Kemudian mereka mengikuti ke mana Amir pergi dan meninggalkan aku berdua dengan Zaki. Aku mencoba bersikap seperti biasa, seolah tidak pernah terjadi apa - apa pada kami.
“Mba baik - baik saja kan?”
“Seharusnya Mba yang bertanya seperti itu sama kamu Zak. Coba kamu lihat diri kamu sangat kurus.”
“Aku baik - baik saja Mba.”
“Oh… iya Zak, sebenernya ini acara apaan sih?”
“Ini acara 4 bulanan kandungan Mba.”
“Setau Mba yang ada cuma tujuh bulanan, lagian buat apa sih Zak diadain acara kaya ginian?”
“Saat kandungan berusia empat bulan, saat itu lah garis hidupnya tertulis di Lauhul mahfudz. Roh akan ditiupkan dia hidup dan harus menjalani takdir baik dan buruk yang sudah tertulis di Lauhul mahfudz. Makanya kita membaca Ayat suci Al-Qur’an agar calon bayi diberikan jalan hidup yang baik kelak saat dia berada di dunia.”
“Oh…”
Aku baru mengetahui bahwa saat usia kandungan berumur empat bulan roh itu akan ditiupkan ke dalam kandungan dan saat itulah ada makhluk hidup yang berada dalam perutku, tapi aku jadi berfikir apa dulu saat Mami mengandungku aku juga dibacakan Ayat - ayat Al-Qur’an?
“Kira - kira saat kita dalam kandungan, Papi sama Mami kaya gitu gak yah Zak?”
“Entahlah Mba.”
Saat itu anak buahku masuk dengan pakaian yang sangat sopan sekali, persis seperti yang Amir dan Zaki kenakan.
“Gimana bos? Keren kan?”
Aku mengangguk cepat.
Pagi - pagi aku bangun, niatnya sih aku ingin membangunkan anak buahku dan menyuruh mereka cepat pergi biar gak semakin membuatku malu, tapi keburu ketahuan Amir dulu sehingga mengurungkan niatku untuk melakukannya.

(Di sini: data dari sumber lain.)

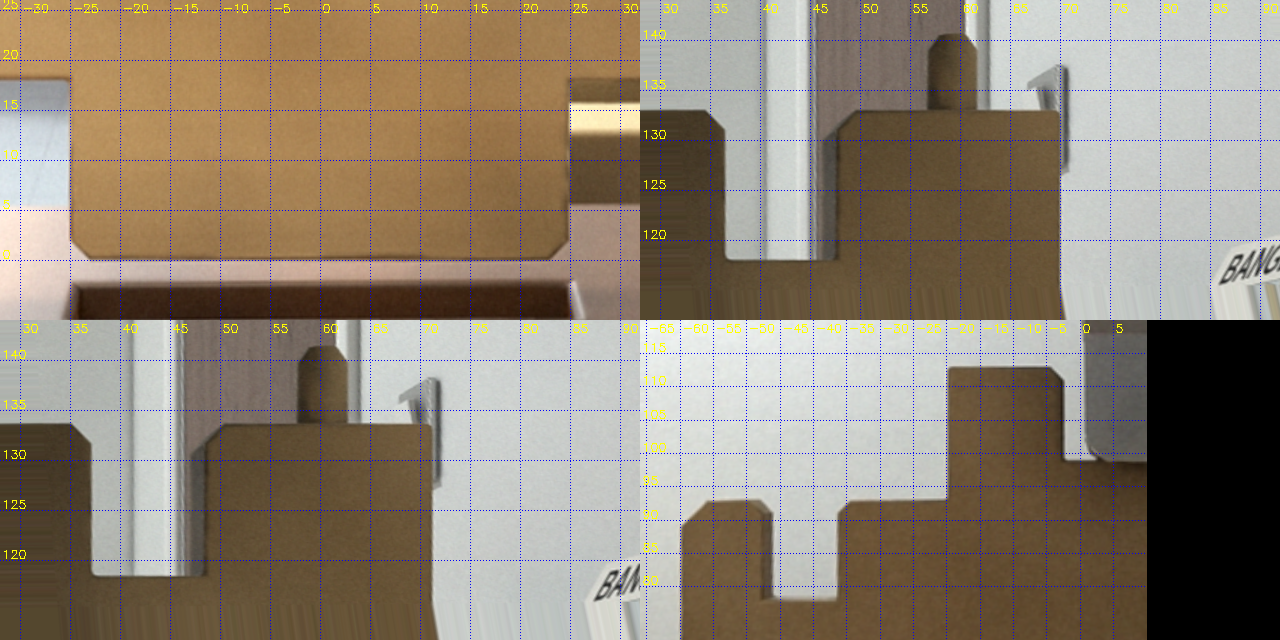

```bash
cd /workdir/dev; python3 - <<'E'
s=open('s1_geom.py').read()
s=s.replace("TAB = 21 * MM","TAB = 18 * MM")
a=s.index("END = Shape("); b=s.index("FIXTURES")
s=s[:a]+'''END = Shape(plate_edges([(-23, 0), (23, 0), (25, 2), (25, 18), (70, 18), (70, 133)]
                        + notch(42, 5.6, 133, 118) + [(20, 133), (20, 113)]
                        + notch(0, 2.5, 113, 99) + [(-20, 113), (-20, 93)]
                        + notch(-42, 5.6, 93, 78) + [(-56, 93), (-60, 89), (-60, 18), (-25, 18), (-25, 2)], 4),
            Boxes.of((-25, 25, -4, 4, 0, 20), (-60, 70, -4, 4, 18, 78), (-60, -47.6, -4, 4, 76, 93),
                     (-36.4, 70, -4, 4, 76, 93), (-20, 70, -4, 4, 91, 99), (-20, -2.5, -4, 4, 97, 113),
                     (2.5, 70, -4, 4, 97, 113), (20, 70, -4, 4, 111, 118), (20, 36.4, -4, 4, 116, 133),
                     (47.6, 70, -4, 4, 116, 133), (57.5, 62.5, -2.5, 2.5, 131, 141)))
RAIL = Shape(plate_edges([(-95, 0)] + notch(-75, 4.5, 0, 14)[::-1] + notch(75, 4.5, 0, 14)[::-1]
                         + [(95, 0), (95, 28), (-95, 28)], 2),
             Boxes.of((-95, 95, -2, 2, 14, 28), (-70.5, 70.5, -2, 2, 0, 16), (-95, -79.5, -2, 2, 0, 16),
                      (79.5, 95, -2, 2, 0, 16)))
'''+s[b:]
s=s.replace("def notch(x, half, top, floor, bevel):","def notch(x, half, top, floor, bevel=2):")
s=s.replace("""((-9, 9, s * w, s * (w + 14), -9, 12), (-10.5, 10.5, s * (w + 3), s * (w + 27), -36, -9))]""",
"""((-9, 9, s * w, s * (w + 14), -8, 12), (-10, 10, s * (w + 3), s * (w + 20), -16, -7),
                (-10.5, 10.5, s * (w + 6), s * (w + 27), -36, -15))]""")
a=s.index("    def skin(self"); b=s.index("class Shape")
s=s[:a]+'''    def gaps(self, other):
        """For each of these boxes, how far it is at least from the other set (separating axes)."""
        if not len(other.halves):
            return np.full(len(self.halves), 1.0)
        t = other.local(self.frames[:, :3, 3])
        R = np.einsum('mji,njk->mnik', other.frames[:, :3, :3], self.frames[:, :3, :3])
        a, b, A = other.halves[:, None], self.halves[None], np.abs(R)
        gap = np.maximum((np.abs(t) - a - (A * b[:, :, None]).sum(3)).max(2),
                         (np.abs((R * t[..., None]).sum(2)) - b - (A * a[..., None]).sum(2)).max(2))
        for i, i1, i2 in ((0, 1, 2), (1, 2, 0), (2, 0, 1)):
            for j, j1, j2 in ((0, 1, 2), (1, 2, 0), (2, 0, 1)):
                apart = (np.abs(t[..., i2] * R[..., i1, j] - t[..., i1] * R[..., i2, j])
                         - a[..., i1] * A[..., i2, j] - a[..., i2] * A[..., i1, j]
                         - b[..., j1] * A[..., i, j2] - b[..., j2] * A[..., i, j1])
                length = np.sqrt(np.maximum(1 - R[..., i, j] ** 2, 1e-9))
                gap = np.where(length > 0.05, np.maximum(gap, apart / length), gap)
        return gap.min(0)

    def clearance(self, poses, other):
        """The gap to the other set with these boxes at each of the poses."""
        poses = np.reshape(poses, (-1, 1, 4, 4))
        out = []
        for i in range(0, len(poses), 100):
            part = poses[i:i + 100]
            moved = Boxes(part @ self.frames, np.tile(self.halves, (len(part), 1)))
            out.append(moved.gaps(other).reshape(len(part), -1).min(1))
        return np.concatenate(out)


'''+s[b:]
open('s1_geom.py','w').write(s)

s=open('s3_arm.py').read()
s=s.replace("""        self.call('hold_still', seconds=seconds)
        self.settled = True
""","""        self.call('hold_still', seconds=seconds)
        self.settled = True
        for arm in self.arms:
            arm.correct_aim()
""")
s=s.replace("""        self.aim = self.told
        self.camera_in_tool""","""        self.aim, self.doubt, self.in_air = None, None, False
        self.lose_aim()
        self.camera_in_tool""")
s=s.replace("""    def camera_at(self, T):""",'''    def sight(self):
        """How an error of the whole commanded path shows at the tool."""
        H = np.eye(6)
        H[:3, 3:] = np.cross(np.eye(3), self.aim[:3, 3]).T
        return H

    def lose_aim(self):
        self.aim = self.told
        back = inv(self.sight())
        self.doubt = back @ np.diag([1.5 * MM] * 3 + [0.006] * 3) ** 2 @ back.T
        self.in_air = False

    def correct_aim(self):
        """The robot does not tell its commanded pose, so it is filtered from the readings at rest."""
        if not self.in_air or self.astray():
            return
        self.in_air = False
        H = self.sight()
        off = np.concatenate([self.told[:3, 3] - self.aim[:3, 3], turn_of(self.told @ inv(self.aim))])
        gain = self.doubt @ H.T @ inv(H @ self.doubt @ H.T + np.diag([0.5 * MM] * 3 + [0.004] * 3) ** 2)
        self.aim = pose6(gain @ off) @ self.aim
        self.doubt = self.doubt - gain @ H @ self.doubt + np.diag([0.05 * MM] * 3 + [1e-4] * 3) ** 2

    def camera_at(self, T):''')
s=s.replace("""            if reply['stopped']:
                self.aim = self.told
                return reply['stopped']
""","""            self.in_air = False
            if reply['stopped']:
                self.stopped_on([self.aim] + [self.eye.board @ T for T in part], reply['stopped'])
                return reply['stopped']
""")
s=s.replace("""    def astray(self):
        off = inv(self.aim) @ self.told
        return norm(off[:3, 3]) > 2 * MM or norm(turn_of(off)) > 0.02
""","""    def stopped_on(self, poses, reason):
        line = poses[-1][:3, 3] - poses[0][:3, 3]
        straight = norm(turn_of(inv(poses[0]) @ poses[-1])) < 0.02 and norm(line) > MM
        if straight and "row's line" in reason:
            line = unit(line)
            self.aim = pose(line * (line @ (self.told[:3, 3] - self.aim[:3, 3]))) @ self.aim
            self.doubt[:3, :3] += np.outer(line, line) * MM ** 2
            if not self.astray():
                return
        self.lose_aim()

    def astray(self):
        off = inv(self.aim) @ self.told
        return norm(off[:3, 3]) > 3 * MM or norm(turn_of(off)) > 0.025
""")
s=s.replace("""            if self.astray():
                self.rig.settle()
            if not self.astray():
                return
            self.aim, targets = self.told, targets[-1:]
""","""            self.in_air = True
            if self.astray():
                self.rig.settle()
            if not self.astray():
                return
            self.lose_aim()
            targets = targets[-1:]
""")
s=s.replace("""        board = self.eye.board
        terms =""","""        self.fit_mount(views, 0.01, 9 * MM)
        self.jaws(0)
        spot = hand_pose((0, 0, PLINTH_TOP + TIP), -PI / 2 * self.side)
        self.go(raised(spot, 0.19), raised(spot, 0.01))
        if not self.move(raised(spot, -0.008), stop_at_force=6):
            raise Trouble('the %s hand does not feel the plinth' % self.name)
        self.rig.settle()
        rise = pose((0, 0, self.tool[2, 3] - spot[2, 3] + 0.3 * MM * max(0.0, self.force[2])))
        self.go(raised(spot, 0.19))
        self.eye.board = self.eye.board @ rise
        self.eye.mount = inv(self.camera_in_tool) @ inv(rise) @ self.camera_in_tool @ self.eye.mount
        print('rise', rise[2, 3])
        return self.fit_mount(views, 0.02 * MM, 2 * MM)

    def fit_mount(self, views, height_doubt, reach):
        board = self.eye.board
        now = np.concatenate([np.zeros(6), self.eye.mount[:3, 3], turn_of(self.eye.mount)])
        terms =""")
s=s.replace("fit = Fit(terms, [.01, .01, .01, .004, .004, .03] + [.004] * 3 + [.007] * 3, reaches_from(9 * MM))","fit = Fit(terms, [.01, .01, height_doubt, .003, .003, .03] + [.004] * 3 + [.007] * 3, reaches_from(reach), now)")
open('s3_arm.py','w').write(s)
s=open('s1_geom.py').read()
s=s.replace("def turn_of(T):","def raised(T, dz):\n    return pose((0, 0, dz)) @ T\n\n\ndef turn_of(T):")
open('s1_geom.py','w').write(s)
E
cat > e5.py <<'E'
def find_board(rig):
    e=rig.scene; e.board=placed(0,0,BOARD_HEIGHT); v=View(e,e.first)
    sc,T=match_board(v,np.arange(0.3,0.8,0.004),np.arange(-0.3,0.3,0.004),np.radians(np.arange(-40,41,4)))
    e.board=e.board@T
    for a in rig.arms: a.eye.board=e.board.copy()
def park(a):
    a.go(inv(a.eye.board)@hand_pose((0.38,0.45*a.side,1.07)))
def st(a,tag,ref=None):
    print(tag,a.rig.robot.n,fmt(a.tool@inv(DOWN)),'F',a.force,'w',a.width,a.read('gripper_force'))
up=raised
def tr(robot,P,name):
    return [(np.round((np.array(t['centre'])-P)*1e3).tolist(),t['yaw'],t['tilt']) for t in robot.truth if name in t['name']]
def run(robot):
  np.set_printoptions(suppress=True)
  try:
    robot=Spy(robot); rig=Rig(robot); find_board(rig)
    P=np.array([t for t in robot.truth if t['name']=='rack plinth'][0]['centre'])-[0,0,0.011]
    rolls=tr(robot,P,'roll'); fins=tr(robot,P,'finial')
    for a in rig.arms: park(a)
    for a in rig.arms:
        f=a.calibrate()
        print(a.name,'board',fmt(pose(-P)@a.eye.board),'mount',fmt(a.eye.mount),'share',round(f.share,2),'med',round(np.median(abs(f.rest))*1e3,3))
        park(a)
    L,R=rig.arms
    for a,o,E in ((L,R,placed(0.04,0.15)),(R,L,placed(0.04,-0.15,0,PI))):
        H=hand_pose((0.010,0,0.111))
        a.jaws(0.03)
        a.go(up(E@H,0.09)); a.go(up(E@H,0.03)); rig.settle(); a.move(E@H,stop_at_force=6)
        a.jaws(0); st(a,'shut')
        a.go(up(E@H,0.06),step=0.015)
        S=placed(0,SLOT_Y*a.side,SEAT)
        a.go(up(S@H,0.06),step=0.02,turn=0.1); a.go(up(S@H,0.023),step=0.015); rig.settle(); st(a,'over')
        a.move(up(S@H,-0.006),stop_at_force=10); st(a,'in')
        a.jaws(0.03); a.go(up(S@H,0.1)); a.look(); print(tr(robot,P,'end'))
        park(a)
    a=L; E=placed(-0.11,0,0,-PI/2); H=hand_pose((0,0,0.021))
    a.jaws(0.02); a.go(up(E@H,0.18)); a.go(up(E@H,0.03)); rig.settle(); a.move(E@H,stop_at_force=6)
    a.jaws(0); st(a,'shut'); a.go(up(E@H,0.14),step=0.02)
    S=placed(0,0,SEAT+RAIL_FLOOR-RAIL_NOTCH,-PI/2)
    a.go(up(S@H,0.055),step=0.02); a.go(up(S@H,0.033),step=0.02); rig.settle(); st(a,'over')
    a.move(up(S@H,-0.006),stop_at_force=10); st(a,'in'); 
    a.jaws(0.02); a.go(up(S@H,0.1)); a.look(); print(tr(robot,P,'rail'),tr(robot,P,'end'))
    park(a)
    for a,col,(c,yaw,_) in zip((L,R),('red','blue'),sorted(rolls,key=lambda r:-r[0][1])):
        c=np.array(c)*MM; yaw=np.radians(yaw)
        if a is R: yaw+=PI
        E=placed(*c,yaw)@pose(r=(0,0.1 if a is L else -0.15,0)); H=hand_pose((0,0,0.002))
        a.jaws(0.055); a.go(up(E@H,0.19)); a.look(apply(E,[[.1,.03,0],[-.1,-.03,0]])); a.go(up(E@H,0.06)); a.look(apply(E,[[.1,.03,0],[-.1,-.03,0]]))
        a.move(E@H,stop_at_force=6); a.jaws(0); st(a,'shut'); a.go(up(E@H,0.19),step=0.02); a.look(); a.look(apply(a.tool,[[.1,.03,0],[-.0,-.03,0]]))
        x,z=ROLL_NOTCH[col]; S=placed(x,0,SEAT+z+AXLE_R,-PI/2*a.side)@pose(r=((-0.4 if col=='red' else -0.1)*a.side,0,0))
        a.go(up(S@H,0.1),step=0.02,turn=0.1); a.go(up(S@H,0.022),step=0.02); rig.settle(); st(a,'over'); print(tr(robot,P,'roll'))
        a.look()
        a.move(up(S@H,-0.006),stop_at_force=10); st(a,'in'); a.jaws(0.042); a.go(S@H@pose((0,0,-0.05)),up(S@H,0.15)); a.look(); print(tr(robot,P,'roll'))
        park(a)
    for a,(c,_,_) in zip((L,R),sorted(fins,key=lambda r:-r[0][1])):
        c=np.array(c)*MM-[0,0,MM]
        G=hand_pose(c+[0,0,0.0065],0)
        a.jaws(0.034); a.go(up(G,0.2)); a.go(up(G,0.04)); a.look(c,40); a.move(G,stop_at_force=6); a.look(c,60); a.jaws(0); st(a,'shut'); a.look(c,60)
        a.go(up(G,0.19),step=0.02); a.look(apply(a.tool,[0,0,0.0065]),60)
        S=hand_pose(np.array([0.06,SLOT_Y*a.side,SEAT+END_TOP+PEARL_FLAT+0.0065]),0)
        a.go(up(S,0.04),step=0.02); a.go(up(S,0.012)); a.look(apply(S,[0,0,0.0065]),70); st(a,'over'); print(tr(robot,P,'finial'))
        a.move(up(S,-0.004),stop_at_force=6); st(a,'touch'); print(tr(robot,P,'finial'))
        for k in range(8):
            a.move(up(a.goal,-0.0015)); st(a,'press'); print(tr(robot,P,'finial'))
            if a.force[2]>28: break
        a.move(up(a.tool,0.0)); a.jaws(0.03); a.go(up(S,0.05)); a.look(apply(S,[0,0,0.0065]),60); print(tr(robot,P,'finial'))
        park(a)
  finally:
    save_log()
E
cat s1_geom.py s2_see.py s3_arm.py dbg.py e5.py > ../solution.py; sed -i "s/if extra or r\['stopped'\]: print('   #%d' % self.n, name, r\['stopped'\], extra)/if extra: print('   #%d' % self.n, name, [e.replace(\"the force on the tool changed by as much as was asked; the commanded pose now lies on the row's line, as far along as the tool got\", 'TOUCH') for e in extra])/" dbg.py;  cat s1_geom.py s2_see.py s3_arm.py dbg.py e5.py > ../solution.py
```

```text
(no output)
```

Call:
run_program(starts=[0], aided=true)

“Mau kemana Nis? Ini kan belum masuk waktu subuh.” Aku mencoba tersenyum dan kembali berbaring di samping Amir.
“Aku merasa kalo teman - temanku itu…”
“Oh iya semalam aku dan Zaki berbincang dengan mereka sampai malam” katanya sambil membelai rambutku.
“Mereka bicara apa aja tentangku?”
“Mereka tidak membicarakan kamu.”
Aku merasa lega, aku memang gak mau Amir mengetahui aku yang dulu. Aku ingin menutup semua kehidupan kelamku di masa lalu dan memulainya di sini di tempat yang membuatku menjadi seorang manusia utuh walau jauh dari semua yang aku sukai, tapi di tempat inilah aku merasa ketenangan seperti yang Zaki katakan. Di tempat sunyi dan sepi ini kita mempunyai banyak waktu untuk mengingat Allah, merenungkan semua yang terjadi dalam kehidupan.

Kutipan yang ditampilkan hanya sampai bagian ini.